Но, как учит нас грек, имя которого давно утрачено, любая вещь имеющая рождение в определенный срок обязана встретить свой предел. И даже божественное рано или поздно обретает его в смятении людского ума. Порой это смятение являет себя алтарной тишиной, когда благоговейный шёпот страждущих исчезает словно рассветная дымка с приближением дня. Порой же божественное покидает мир с громом и молниями, с ветром, раздувающим кровавые пузыри в уголках губ, утекает тонкими струйками крови, покидающими пронзённое тело в ночной час, более недостойное быть вместилищем бога. Воистину, так была утрачена смертная форма тем сосудом страстей, кем я некогда был, но и это не смогло потревожить меня. Посему в час своего испытания, лишь спокойным молчанием, лёгкой улыбкой встретил я ропот кровожадной толпы, исполненным августейшего достоинства взглядом приветствовал удар молота, безжалостно сокрушивший мою каменную плоть.

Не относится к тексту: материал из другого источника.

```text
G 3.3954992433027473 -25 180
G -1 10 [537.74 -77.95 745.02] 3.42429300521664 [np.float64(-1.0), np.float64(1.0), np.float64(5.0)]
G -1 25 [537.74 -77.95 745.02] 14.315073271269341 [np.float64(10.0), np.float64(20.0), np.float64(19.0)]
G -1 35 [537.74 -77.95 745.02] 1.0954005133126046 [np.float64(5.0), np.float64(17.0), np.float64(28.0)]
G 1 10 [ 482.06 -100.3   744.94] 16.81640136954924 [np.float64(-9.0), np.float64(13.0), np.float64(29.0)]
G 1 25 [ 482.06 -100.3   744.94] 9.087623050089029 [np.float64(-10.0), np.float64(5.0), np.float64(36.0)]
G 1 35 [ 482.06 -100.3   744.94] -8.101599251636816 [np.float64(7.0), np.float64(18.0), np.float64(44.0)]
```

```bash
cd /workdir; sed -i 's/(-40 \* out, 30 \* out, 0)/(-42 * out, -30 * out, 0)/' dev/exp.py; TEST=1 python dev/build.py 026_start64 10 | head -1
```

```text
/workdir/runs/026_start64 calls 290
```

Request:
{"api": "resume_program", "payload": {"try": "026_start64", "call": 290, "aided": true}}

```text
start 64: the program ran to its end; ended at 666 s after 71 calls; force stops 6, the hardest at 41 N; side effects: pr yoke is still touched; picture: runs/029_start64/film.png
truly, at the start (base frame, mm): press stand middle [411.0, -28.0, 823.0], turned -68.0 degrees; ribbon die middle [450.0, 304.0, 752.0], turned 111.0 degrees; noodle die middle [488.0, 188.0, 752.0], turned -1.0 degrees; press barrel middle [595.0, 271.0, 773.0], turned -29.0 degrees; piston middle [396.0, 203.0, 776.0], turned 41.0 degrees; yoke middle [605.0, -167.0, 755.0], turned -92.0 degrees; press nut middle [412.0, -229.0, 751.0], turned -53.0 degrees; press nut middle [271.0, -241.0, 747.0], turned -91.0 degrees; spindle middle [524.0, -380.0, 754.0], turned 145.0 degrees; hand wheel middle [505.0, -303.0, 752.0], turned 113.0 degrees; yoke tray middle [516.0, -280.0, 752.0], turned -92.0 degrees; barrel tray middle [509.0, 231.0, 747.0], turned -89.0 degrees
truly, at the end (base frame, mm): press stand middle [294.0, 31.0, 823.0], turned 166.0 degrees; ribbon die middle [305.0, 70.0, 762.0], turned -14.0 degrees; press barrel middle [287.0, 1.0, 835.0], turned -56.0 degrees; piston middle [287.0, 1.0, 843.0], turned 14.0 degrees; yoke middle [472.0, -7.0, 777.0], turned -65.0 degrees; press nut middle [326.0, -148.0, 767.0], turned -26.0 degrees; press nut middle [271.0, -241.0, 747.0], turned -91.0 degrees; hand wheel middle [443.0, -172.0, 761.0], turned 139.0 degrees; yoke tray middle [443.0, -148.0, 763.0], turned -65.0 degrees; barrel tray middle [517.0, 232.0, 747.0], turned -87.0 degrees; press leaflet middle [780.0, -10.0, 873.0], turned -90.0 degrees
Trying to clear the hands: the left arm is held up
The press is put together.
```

И пусть я до скончания веков пробуду пленником речного бога, пусть не буду принят как равный своими братьями-небожителями, не войду в их чертоги, пусть даже тонкая линия профиля на золотом диске пред моими очами дерзит изгибами, которых я более не имею, всё это не имеет значения. Ведь в моём взгляде нет места печали.
***
Стоя на берегу небольшой речки, которая в лучшем случае могла бы закрыть своими водами его бёдра, смуглый мальчонка пристально вглядывался на её дно: там совершенно точно что-то блеснуло. Момент и вот он уже вертит в руках голову статуи, которую сначала вообще принял за валун, а в кармане мальца исчезает пара золотых, которые были ей придавлены. Время явно не было благосклонно к несчастному творению неизвестного автора: не хватает носа, а губы лишь чудом сохранили лёгкую, почти незаметную улыбку.